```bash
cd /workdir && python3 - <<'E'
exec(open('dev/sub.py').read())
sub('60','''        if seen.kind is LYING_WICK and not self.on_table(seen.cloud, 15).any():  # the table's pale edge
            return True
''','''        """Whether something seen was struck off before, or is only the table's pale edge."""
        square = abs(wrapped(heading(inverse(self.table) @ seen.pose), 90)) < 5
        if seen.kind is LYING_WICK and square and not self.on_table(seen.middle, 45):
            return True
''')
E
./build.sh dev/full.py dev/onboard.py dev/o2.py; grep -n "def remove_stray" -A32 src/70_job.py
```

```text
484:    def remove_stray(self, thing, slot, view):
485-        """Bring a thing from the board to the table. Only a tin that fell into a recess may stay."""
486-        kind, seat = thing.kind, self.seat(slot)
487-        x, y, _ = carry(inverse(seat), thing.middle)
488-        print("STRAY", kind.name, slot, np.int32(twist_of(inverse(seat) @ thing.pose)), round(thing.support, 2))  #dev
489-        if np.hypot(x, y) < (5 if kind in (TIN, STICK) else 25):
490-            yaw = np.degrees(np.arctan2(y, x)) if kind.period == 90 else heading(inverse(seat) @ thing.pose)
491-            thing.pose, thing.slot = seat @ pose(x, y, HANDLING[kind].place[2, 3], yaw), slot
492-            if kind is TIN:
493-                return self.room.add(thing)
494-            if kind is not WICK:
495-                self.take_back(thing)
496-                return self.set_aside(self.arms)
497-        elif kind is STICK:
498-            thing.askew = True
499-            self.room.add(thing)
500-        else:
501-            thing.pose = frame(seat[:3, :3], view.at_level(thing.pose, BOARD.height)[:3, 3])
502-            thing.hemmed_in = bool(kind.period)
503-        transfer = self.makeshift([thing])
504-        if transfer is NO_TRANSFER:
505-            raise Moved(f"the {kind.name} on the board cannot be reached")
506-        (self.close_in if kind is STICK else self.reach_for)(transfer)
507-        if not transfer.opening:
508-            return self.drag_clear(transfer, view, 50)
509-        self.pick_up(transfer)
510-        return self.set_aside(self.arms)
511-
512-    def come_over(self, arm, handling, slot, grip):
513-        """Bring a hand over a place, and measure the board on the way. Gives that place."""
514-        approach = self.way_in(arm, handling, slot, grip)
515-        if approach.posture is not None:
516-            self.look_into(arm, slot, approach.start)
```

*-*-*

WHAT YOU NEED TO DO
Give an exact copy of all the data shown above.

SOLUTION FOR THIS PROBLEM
```bash
cd /workdir && python3 - <<'E'
exec(open('dev/sub.py').read())
sub('60','''        if seen.kind is LYING_WICK and not self.on_table(seen.cloud, 15).any():  # the table's pale edge
            return True
''','''        """Whether something seen was struck off before, or is only the table's pale edge."""
        square = abs(wrapped(heading(inverse(self.table) @ seen.pose), 90)) < 5
        if seen.kind is LYING_WICK and square and not self.on_table(seen.middle, 45):
            return True
''')
E
./build.sh dev/full.py dev/onboard.py dev/o2.py; grep -n "def remove_stray" -A32 src/70_job.py
```

```text
484:    def remove_stray(self, thing, slot, view):
485-        """Bring a thing from the board to the table. Only a tin that fell into a recess may stay."""
486-        kind, seat = thing.kind, self.seat(slot)
487-        x, y, _ = carry(inverse(seat), thing.middle)
488-        print("STRAY", kind.name, slot, np.int32(twist_of(inverse(seat) @ thing.pose)), round(thing.support, 2))  #dev
489-        if np.hypot(x, y) < (5 if kind in (TIN, STICK) else 25):
490-            yaw = np.degrees(np.arctan2(y, x)) if kind.period == 90 else heading(inverse(seat) @ thing.pose)
491-            thing.pose, thing.slot = seat @ pose(x, y, HANDLING[kind].place[2, 3], yaw), slot
492-            if kind is TIN:
493-                return self.room.add(thing)
494-            if kind is not WICK:
495-                self.take_back(thing)
496-                return self.set_aside(self.arms)
497-        elif kind is STICK:
498-            thing.askew = True
499-            self.room.add(thing)
500-        else:
501-            thing.pose = frame(seat[:3, :3], view.at_level(thing.pose, BOARD.height)[:3, 3])
502-            thing.hemmed_in = bool(kind.period)
503-        transfer = self.makeshift([thing])
504-        if transfer is NO_TRANSFER:
505-            raise Moved(f"the {kind.name} on the board cannot be reached")
506-        (self.close_in if kind is STICK else self.reach_for)(transfer)
507-        if not transfer.opening:
508-            return self.drag_clear(transfer, view, 50)
509-        self.pick_up(transfer)
510-        return self.set_aside(self.arms)
511-
512-    def come_over(self, arm, handling, slot, grip):
513-        """Bring a hand over a place, and measure the board on the way. Gives that place."""
514-        approach = self.way_in(arm, handling, slot, grip)
515-        if approach.posture is not None:
516-            self.look_into(arm, slot, approach.start)
```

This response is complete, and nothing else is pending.